The first strike came suddenly. I screamed. It was barely, only a broken sound I couldn’t suppress. I resented myself for that one instant. Harsh heat ripped through my back, sharp and searing.
My body hurried forward as it instinctively pulled me into the folds. I forced myself upright again. Another blow. Another. Each fell the same way—a cruel precision and spacing that let the pain settle before it came up again.
My skin burned. My muscles spasmed. My wolf whimpered inside, tiny and scared, as it withdrew farther with each strike. Weak. Useless. Omega. The words that echoed in my mind seemed to shout louder than the elders’ voices.
I refused to cry. Tears were another kind of offering, and I had nothing left to give. I didn’t know how long it went on this way, as time got blurred into pain, breath, and the dull roar of blood in my ears.
My arms trembled as I struggled to stand upright. The stone under me felt slippery, and it took me a moment to work out that my hands were bleeding. Then I looked up.
Kael was in front of me. Not close enough to touch. Not near enough to pretend he wasn’t a part of it. His face was carved from stone — controlled, distant, unreadable. He didn’t look angry. He didn’t look pleased.
He looked… resolved as if this was necessary. As if my pain was an acceptable cost. Something crackled inside my chest. Not loudly. It was a slight, unsafe crack, as if something melted from ice, even though it couldn’t have heated up in water.
The pain didn’t improve — but it shifted.
Heat spread beneath my skin, strange and incorrect, coiled through my veins like something had woken up from a long sleep.

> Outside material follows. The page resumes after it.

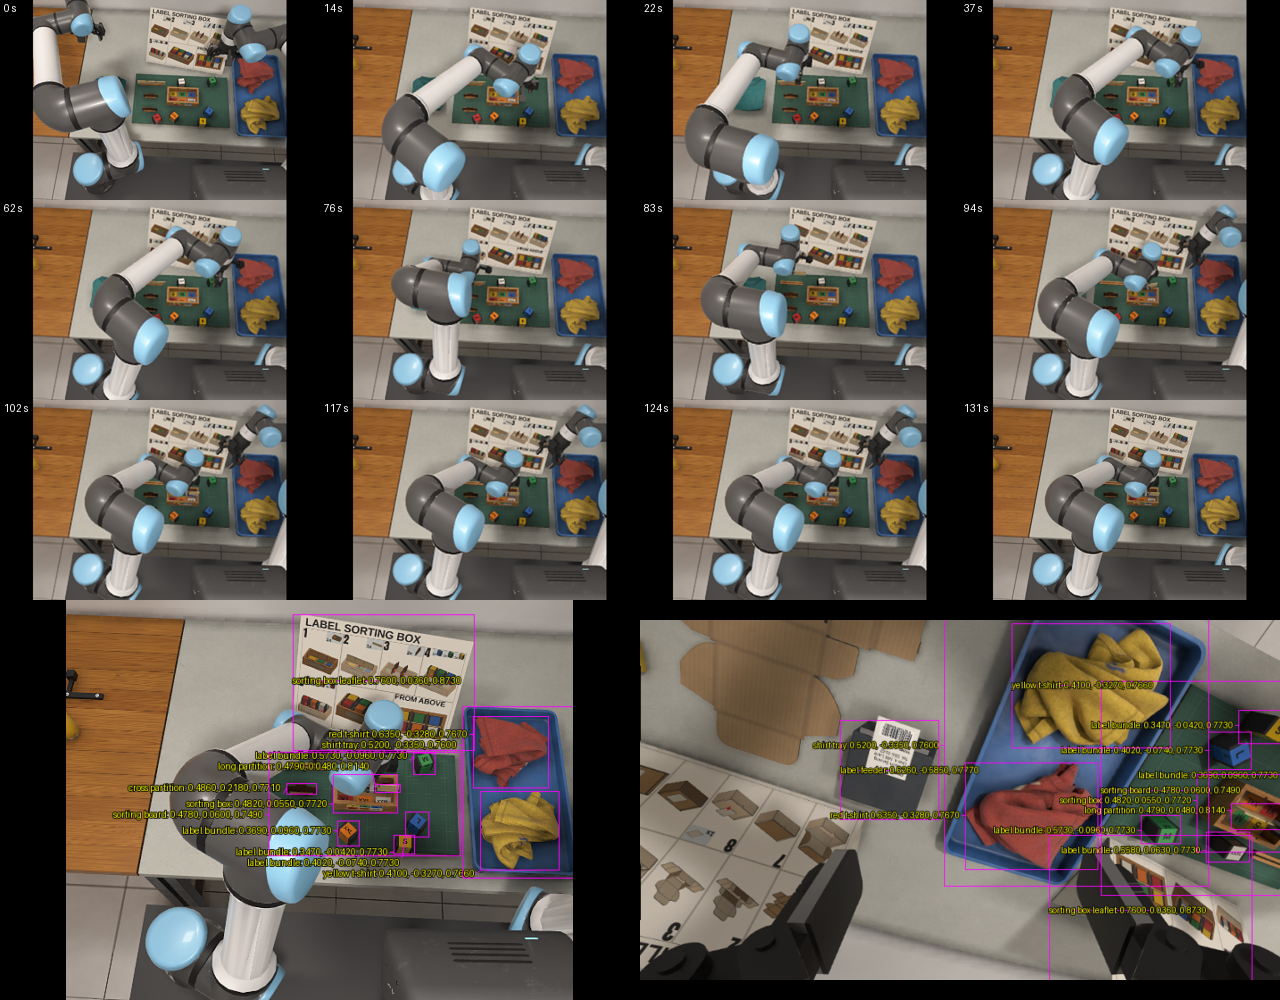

My heart thundered, too much, too fast. The world sharpened. I could hear each person's breath around the circle. Smell fear beneath dominance. I sensed the tension in the ground itself.
I knotted my fists and held my breath. Then a second strike rolled in. Rather than folding back, something inside me had shifted. Not outward. Not yet. But it was there. Watching. Learning.
“Enough,” says Maelis at last. The word rang out like mercy but somehow felt more like dismissal.
“Rise.”
I tried. My legs gave up right away. Pain screamed through joints that would no longer obey me. Hands closed around my arms with practiced efficiency. They pulled me upright without gentleness or cruelty, only purpose.
I swayed. My head spun, and my vision narrowed. There was blood on the back of my dress. I felt it cool between my fingers. I got up but continued.
“Let it be a lesson,” Maelis replied. “You’re nothing without this pack.” The circle began to dissolve. Wolves turned away, punishment complete, interest already faded. Conversations resumed.
Life moved on. Mine didn’t. As I was released and shoved toward the edge of the clearing, I saw Kael. Our eyes met for a heartbeat. And there something sparkled. Then it was gone.
Without so much as a backward glance, I walked away. Each step hurt. Each breath burned. Underneath that pain, under that humiliation, something pulsed steadily and patiently, like a second beat under my own. They assumed they had reminded me of my place. They were wrong.
The other was something they had never meant to touch, awakened. One day, soon, they would understand the cost of kneeling me in front of the whole pack.